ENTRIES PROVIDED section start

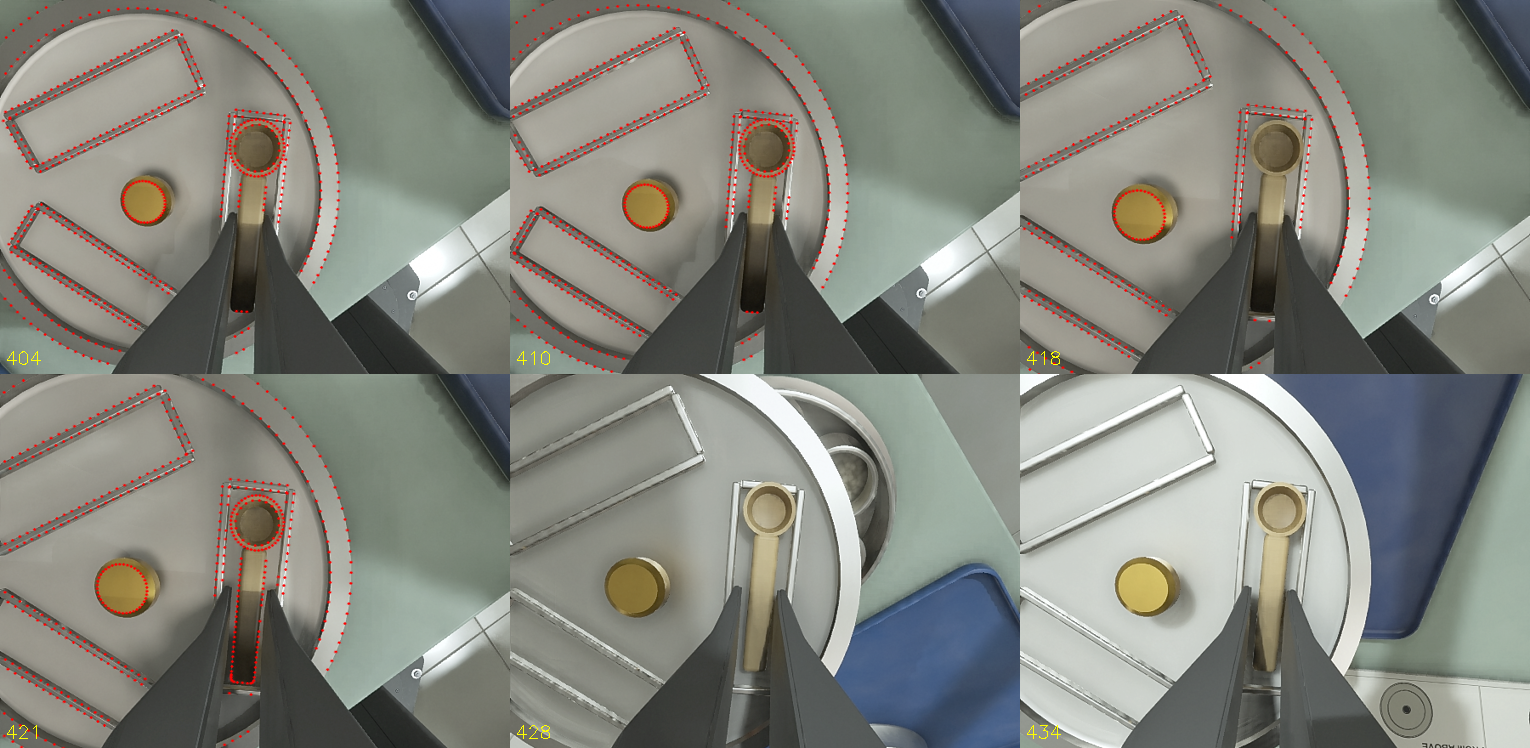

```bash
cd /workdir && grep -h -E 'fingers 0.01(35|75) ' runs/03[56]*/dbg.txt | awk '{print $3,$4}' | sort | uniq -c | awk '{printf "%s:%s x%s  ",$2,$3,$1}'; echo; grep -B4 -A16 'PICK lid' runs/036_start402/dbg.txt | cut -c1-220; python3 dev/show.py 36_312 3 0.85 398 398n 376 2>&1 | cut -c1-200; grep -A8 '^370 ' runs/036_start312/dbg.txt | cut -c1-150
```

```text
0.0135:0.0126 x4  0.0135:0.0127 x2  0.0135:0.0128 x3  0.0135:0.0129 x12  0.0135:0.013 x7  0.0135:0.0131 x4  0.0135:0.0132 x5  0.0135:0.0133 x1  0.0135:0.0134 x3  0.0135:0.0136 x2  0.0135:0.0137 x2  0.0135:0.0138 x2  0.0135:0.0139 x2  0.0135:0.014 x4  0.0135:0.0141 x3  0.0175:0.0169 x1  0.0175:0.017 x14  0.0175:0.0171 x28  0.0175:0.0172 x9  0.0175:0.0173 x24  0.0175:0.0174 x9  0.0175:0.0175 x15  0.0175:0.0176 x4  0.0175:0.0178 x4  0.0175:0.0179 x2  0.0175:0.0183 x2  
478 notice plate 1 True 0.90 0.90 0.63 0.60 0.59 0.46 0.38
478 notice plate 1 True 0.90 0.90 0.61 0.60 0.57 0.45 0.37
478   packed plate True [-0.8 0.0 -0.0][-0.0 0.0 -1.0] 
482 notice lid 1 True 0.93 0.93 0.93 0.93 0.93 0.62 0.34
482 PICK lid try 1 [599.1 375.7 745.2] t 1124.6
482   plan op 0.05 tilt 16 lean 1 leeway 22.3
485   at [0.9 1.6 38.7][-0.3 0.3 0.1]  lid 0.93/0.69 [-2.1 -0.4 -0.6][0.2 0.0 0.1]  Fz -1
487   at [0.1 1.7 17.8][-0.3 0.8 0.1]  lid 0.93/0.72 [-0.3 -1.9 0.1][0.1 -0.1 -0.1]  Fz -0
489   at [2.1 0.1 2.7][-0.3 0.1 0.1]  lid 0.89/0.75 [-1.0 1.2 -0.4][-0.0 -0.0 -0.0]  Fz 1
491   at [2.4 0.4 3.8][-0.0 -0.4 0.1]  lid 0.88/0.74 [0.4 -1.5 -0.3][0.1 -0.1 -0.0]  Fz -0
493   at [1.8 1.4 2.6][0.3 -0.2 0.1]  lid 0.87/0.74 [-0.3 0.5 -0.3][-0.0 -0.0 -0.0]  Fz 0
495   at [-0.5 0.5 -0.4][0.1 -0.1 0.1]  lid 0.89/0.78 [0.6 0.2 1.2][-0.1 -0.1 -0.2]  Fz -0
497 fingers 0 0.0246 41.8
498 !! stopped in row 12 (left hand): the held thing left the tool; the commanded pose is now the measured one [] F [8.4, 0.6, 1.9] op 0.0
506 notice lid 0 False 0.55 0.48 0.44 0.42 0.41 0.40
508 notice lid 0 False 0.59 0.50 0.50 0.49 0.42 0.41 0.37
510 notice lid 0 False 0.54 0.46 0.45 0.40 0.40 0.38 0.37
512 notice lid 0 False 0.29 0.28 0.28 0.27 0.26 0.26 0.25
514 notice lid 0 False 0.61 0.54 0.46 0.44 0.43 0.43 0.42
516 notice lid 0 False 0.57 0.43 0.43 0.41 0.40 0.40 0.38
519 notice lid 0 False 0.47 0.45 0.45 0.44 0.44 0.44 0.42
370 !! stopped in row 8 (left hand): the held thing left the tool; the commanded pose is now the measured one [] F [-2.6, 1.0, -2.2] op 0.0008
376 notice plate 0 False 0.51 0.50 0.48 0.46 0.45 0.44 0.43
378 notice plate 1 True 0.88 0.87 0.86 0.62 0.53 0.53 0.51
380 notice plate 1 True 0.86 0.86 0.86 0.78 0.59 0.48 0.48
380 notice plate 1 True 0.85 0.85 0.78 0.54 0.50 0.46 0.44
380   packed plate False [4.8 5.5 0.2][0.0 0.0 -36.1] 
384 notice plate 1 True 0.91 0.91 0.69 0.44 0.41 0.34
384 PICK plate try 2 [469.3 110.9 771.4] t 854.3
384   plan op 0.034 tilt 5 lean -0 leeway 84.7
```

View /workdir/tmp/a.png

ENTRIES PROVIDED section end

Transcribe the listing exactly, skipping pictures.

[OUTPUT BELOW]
```bash
cd /workdir && grep -h -E 'fingers 0.01(35|75) ' runs/03[56]*/dbg.txt | awk '{print $3,$4}' | sort | uniq -c | awk '{printf "%s:%s x%s  ",$2,$3,$1}'; echo; grep -B4 -A16 'PICK lid' runs/036_start402/dbg.txt | cut -c1-220; python3 dev/show.py 36_312 3 0.85 398 398n 376 2>&1 | cut -c1-200; grep -A8 '^370 ' runs/036_start312/dbg.txt | cut -c1-150
```

```text
0.0135:0.0126 x4  0.0135:0.0127 x2  0.0135:0.0128 x3  0.0135:0.0129 x12  0.0135:0.013 x7  0.0135:0.0131 x4  0.0135:0.0132 x5  0.0135:0.0133 x1  0.0135:0.0134 x3  0.0135:0.0136 x2  0.0135:0.0137 x2  0.0135:0.0138 x2  0.0135:0.0139 x2  0.0135:0.014 x4  0.0135:0.0141 x3  0.0175:0.0169 x1  0.0175:0.017 x14  0.0175:0.0171 x28  0.0175:0.0172 x9  0.0175:0.0173 x24  0.0175:0.0174 x9  0.0175:0.0175 x15  0.0175:0.0176 x4  0.0175:0.0178 x4  0.0175:0.0179 x2  0.0175:0.0183 x2  
478 notice plate 1 True 0.90 0.90 0.63 0.60 0.59 0.46 0.38
478 notice plate 1 True 0.90 0.90 0.61 0.60 0.57 0.45 0.37
478   packed plate True [-0.8 0.0 -0.0][-0.0 0.0 -1.0] 
482 notice lid 1 True 0.93 0.93 0.93 0.93 0.93 0.62 0.34
482 PICK lid try 1 [599.1 375.7 745.2] t 1124.6
482   plan op 0.05 tilt 16 lean 1 leeway 22.3
485   at [0.9 1.6 38.7][-0.3 0.3 0.1]  lid 0.93/0.69 [-2.1 -0.4 -0.6][0.2 0.0 0.1]  Fz -1
487   at [0.1 1.7 17.8][-0.3 0.8 0.1]  lid 0.93/0.72 [-0.3 -1.9 0.1][0.1 -0.1 -0.1]  Fz -0
489   at [2.1 0.1 2.7][-0.3 0.1 0.1]  lid 0.89/0.75 [-1.0 1.2 -0.4][-0.0 -0.0 -0.0]  Fz 1
491   at [2.4 0.4 3.8][-0.0 -0.4 0.1]  lid 0.88/0.74 [0.4 -1.5 -0.3][0.1 -0.1 -0.0]  Fz -0
493   at [1.8 1.4 2.6][0.3 -0.2 0.1]  lid 0.87/0.74 [-0.3 0.5 -0.3][-0.0 -0.0 -0.0]  Fz 0
495   at [-0.5 0.5 -0.4][0.1 -0.1 0.1]  lid 0.89/0.78 [0.6 0.2 1.2][-0.1 -0.1 -0.2]  Fz -0
497 fingers 0 0.0246 41.8
498 !! stopped in row 12 (left hand): the held thing left the tool; the commanded pose is now the measured one [] F [8.4, 0.6, 1.9] op 0.0
506 notice lid 0 False 0.55 0.48 0.44 0.42 0.41 0.40
508 notice lid 0 False 0.59 0.50 0.50 0.49 0.42 0.41 0.37
510 notice lid 0 False 0.54 0.46 0.45 0.40 0.40 0.38 0.37
512 notice lid 0 False 0.29 0.28 0.28 0.27 0.26 0.26 0.25
514 notice lid 0 False 0.61 0.54 0.46 0.44 0.43 0.43 0.42
516 notice lid 0 False 0.57 0.43 0.43 0.41 0.40 0.40 0.38
519 notice lid 0 False 0.47 0.45 0.45 0.44 0.44 0.44 0.42
370 !! stopped in row 8 (left hand): the held thing left the tool; the commanded pose is now the measured one [] F [-2.6, 1.0, -2.2] op 0.0008
376 notice plate 0 False 0.51 0.50 0.48 0.46 0.45 0.44 0.43
378 notice plate 1 True 0.88 0.87 0.86 0.62 0.53 0.53 0.51
380 notice plate 1 True 0.86 0.86 0.86 0.78 0.59 0.48 0.48
380 notice plate 1 True 0.85 0.85 0.78 0.54 0.50 0.46 0.44
380   packed plate False [4.8 5.5 0.2][0.0 0.0 -36.1] 
384 notice plate 1 True 0.91 0.91 0.69 0.44 0.41 0.34
384 PICK plate try 2 [469.3 110.9 771.4] t 854.3
384   plan op 0.034 tilt 5 lean -0 leeway 84.7
```

View /workdir/tmp/a.png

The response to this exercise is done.